The probability of an intrusion of a Western nuclear power plant is extremely low due to intense physical and electronic security. “There has never been [a terrorist attack on a nuclear plant], and there appears to be no evidence that a plan to attack a nuclear power plant has ever moved beyond the basic planning phase in any terrorist group,” said Robert Wilson, an energy analyst. The only reported successful intrusions of a working nuclear facility have been led by activists who sought to send anti-nuclear messages.

Opponents of new nuclear plants construction have claimed that terrorists could one day crash a jumbo jet loaded with fuel into a nuclear plant’s containment dome. Engineers at Entergy, the operator of New York’s Indian Point power plant, are confident that a dome’s three to six feet concrete walls reinforced with embedded steel bars and a half-inch steel liner could withstand a collision with a large airliner. Should a fire ignite after a jumbo jet collides with a plant’s containment dome, a 2006 review by the U.S. Nuclear Regulatory Commission to Congress concluded that the “likelihood of both damaging the reactor core and releasing radioactivity that could affect public health and safety is low.”

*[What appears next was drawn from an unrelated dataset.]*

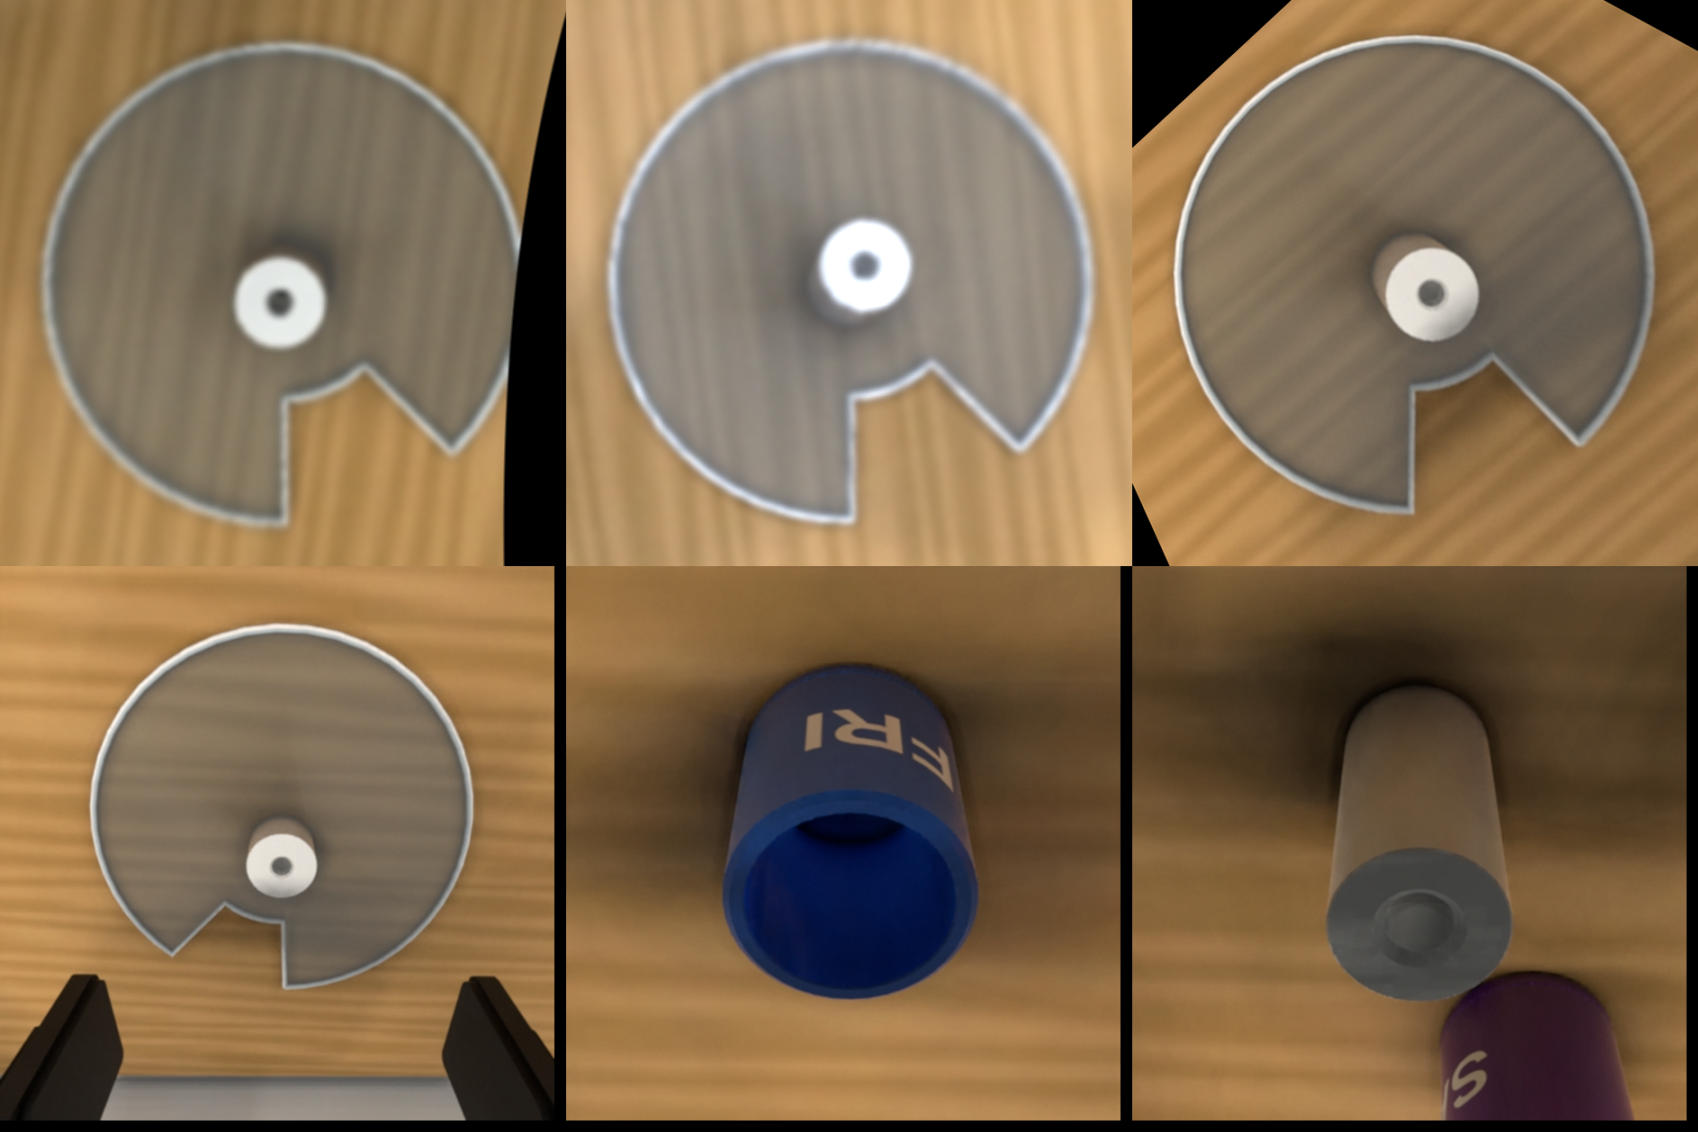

The risk of not building more nuclear power plants means an increasing reliance on fossil fuel which remains a major contributor to climate change. While alternative energy sources like wind and solar have gained popularity, “those energy sources cannot scale up fast enough to deliver cheap and reliable power at the scale the global economy requires,” wrote climate scientists Kenneth Caldeira of the Carnegie Institution, Kerry Emanuel at the Massachusetts Institute of Technology, James E. Hansen of Columbia University, and Tom Wigley of the National Center for Atmospheric Research and the University of Adelaide, in a letter to anti-nuclear power policy makers responsible for environmental policy. “There is no credible path to climate stabilization that does not include a substantial role for nuclear power,” the scientists added (see “Climate scientists say renewables are not enough,” HSNW, 13 November 2013; and “Leading climate scientists urge support for nuclear power,” HSNW, 5 November 2013).